A steel ball is dropped from a building\'s roof and passes a window, taking 0.13

Question

A steel ball is dropped from a building's roof and passes a window, taking 0.13 s to fall from the top to the bottom of the window, a distance of 1.20 m. It then falls to a sidewalk and bounces back past the window, moving from bottom to top in 0.13 s. Assume that the upward flight is an exact reverse of the fall. The time the ball spends below the bottom of the window is 2.17 s.

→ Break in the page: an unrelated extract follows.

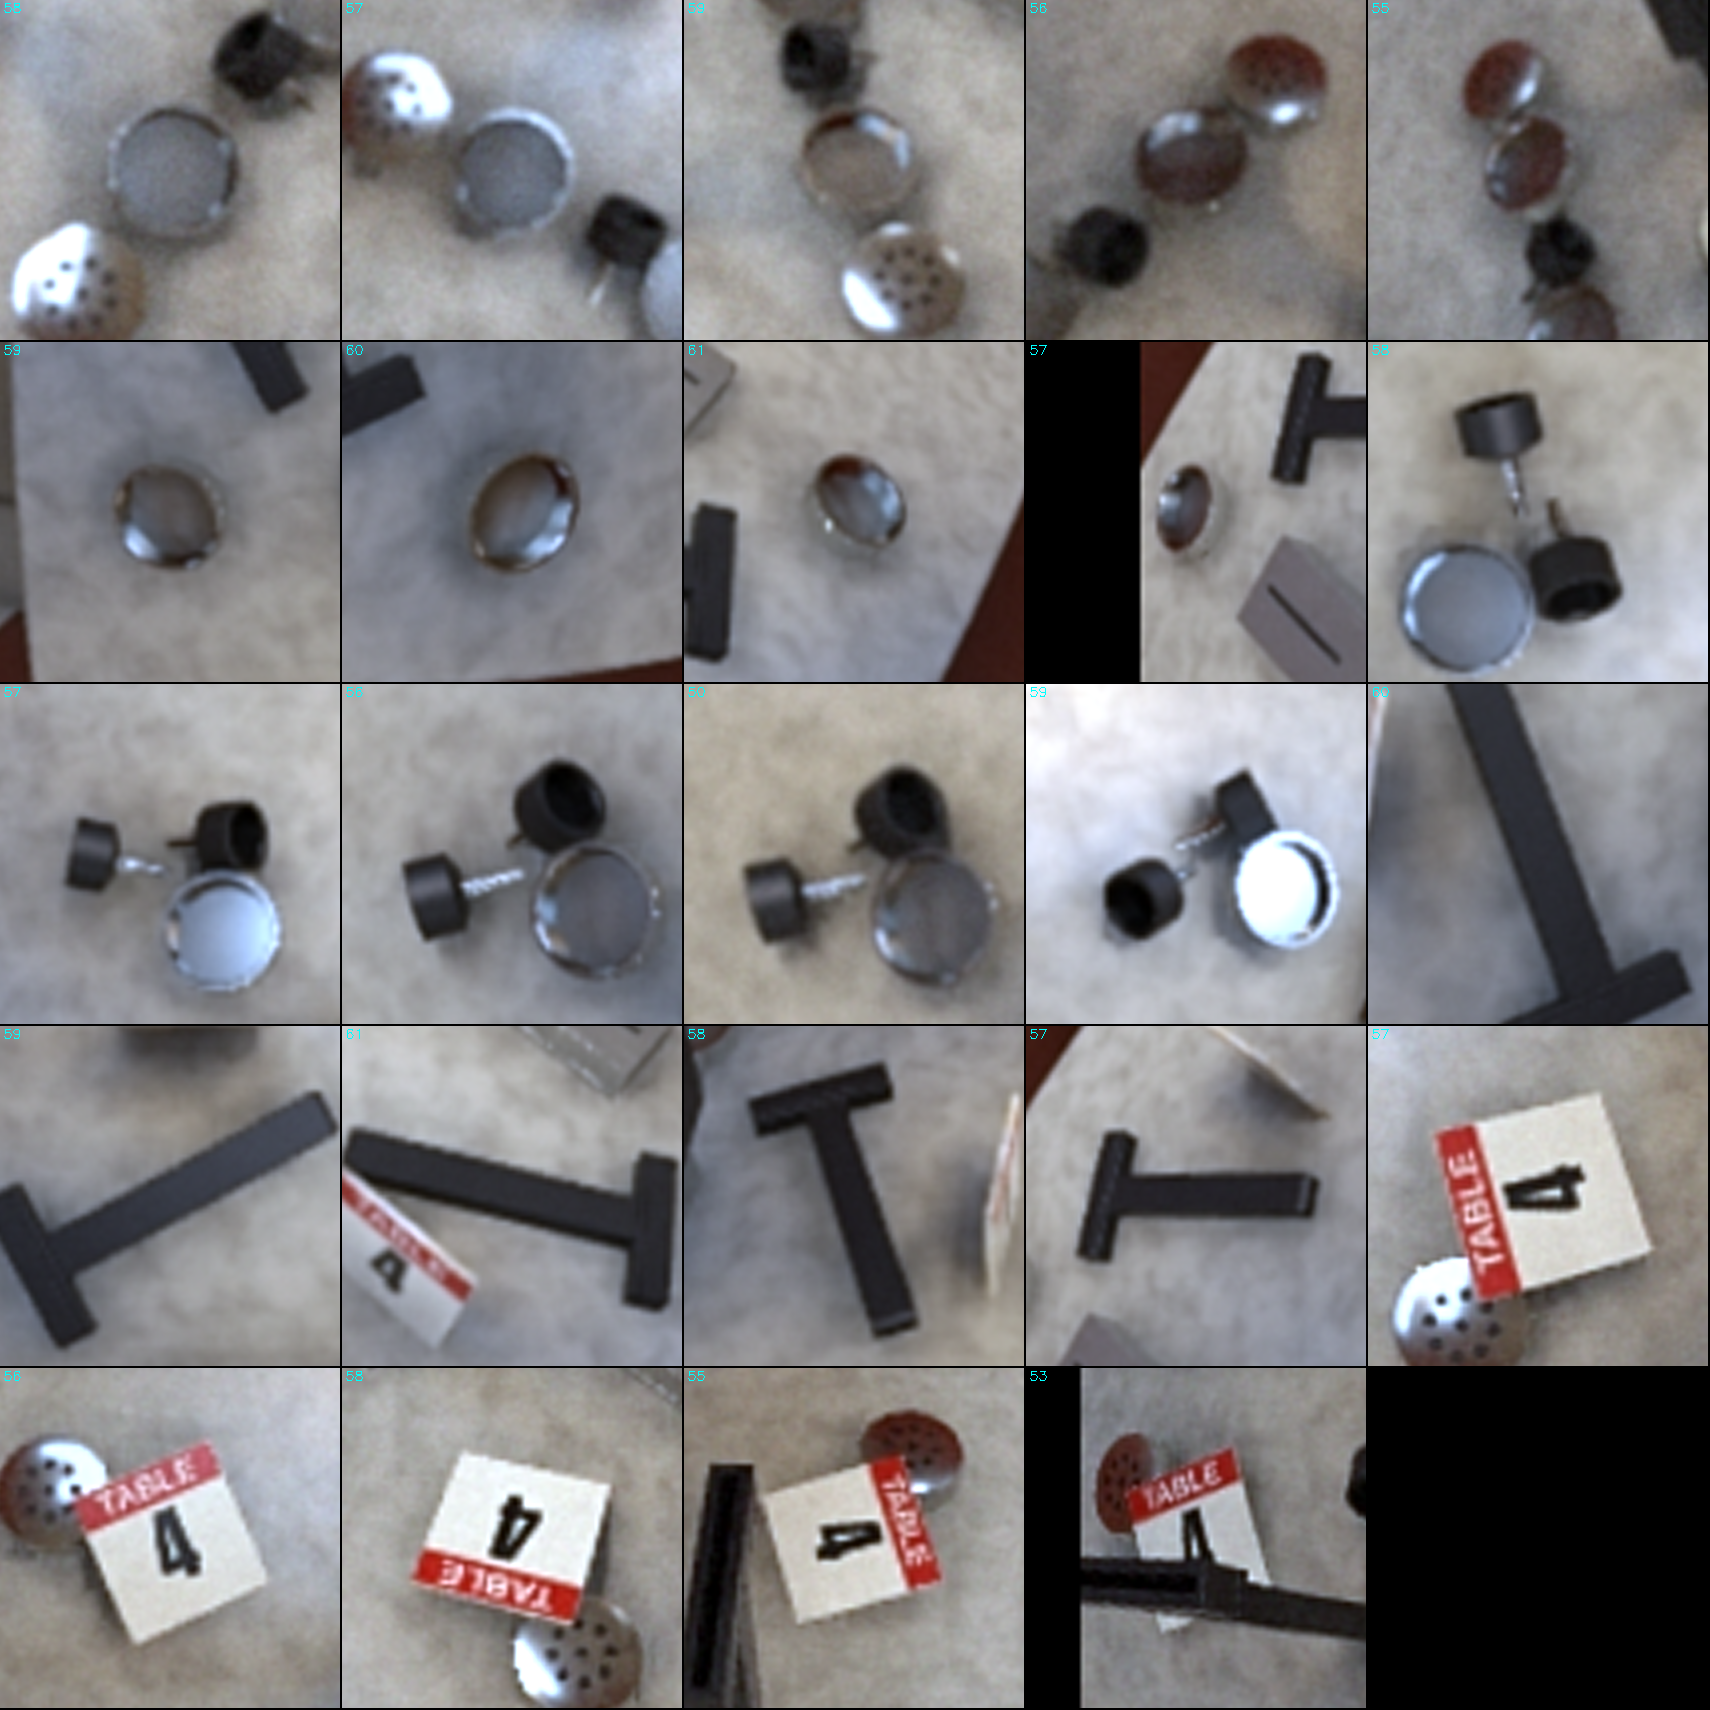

How tall is the building?

I know I need to do something with h = 1/2 (g)t^2, but I keep getting so mixed up with what to do with all the given times.

Explanation / Answer

We know the equation of motion,

s=ut+0.5*gt^2

for the flight from the top of the building to top of the window,

s1 = 0*t + 0.5*g*t1^2 <-----here initial speed=u=0, time taken fom top of building to top of window = t1

Also, from top of building to bottom of window,

s2 = 0*t+0.5*g*t2^2

So, distance between these two, s' = s2-s1 = 1.2 m <----given in the question

So, 0.5*g*(t2^2-t1^2) = 1.2

So, 0.5*g*(t2+t1)*(t2-t1) = 1.2 <----using the identity = a^2-b^2 = (a+b)*(a-b)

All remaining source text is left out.